Using TDD + Cypress + Cursor to Ship Features Quickly

Brian Kotos

November 19, 2025

A quick example from my workflow (video included)

I've been using a workflow that mixes TDD, Cypress, and Cursor, and it's been working extremely well for me. Instead of describing it in theory, I recorded a short video showing the exact flow I used while adding a real feature:

This is the same process I use during normal day-to-day development.

The small feature I was adding

In the video, the feature was simple: when you open the "Completed" list, completed items should show a little checkmark. Small, focused feature-- perfect for a quick TDD cycle.

Here's the loop I follow:

  1. Describe the behavior in plain English

  2. Cursor generates a failing Cypress test

  3. Run it and confirm it fails

  4. Ask Cursor to make the smallest change that makes the test pass

  5. Clean things up if needed

It's a tight loop, and I've been using it for the entire app. Lots of small steps, each one fully validated before moving on.

Why Cypress fits this so well

One reason I prefer Cypress over other tools is that it behaves like a real user. It literally launches a browser and interacts with my app the same way someone sitting in front of a laptop would-- clicking, typing, navigating around. Nothing mocked, nothing simulated. When a Cypress test passes, it means the behavior is actually correct from the user's point of view.

And interestingly, I've been able to use Cypress to drive backend changes too-- even though the backend is written in Go. Because the tests go through the UI, I end up caring much more about the outcome than the process. The backend just needs to behave correctly; how it gets there is an implementation detail I can change freely.

This has had a really nice side effect: I'm not tightly coupled to my own abstractions anymore.

I can rename things, reshape handlers, reorganize files, switch approaches entirely-- and as long as the behavior stays the same, Cypress doesn't care. That freedom makes it much easier to improve the internals over time without fear of breaking things.

Cursor helps automate the repetitive parts of this loop, but the tests keep the direction grounded.

Where this approach really shines

This workflow doesn't just help with small feature work-- it gives me something much bigger: a frontend and backend that are both completely disposable.

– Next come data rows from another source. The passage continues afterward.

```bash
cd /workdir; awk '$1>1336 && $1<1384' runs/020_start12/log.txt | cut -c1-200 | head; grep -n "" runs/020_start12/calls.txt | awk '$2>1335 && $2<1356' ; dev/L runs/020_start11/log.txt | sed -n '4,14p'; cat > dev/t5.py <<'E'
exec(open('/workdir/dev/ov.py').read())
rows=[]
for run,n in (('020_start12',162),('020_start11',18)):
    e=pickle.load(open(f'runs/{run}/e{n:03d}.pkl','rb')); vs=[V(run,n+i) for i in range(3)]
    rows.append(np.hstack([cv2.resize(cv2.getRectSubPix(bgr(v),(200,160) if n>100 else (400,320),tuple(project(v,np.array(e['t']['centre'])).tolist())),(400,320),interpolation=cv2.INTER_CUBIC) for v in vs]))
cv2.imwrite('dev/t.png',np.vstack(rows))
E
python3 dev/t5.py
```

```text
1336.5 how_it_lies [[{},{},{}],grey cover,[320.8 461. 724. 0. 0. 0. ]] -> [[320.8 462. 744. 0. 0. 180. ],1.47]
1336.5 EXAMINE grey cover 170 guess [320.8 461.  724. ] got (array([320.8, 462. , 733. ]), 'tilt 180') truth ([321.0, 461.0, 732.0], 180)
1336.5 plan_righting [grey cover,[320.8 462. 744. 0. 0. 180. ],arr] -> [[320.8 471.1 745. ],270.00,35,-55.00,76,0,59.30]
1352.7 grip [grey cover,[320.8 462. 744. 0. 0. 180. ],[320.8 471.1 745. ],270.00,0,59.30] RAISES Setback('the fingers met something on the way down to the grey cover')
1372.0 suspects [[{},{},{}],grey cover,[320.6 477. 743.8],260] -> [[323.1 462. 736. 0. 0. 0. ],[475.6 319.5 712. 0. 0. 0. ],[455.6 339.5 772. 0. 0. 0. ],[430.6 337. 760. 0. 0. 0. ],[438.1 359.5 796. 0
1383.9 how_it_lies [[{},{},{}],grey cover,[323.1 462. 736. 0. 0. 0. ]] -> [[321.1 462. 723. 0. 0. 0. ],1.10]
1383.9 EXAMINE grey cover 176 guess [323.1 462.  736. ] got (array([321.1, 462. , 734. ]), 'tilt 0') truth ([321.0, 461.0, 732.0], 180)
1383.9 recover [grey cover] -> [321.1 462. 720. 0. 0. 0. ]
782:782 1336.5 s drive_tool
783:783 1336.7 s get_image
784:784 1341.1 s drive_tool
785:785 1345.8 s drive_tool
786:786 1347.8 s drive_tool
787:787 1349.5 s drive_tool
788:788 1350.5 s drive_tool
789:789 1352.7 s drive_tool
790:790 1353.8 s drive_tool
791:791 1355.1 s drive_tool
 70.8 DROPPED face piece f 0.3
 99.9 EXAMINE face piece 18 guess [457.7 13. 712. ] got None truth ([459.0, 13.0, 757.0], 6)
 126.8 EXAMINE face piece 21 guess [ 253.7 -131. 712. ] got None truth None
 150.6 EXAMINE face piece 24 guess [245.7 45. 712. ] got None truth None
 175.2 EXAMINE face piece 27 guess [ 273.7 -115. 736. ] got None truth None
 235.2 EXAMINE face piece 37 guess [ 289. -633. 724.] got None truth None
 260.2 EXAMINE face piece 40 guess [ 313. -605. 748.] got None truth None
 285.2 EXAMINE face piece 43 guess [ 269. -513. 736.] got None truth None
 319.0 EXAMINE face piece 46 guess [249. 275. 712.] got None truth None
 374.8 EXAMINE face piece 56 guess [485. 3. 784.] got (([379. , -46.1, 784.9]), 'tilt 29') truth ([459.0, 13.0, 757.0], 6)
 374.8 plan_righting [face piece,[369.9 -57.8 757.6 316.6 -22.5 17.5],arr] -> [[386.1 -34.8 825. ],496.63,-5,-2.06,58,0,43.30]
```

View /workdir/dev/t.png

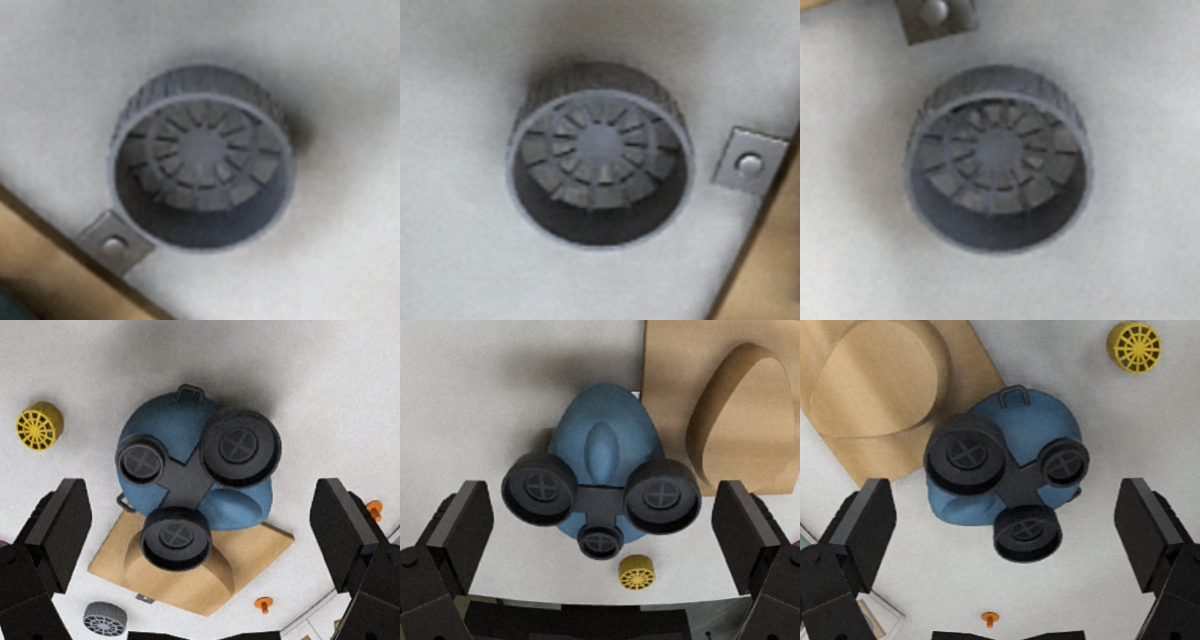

Because Cypress tests describe behavior, not implementation details, the entire system-- React components, Go handlers, whatever abstractions I think up today-- all become replaceable. I've actually deleted whole frontends before and regenerated them with a different framework, driven purely by the test suite. Same behavior, totally new implementation.

The same idea extends to backend code as well. The tests don't know anything about how my Go code is structured; they only know what the system should do. That's the kind of decoupling I've always wanted in real projects but rarely see in practice.

This video is just a small example of that workflow in action.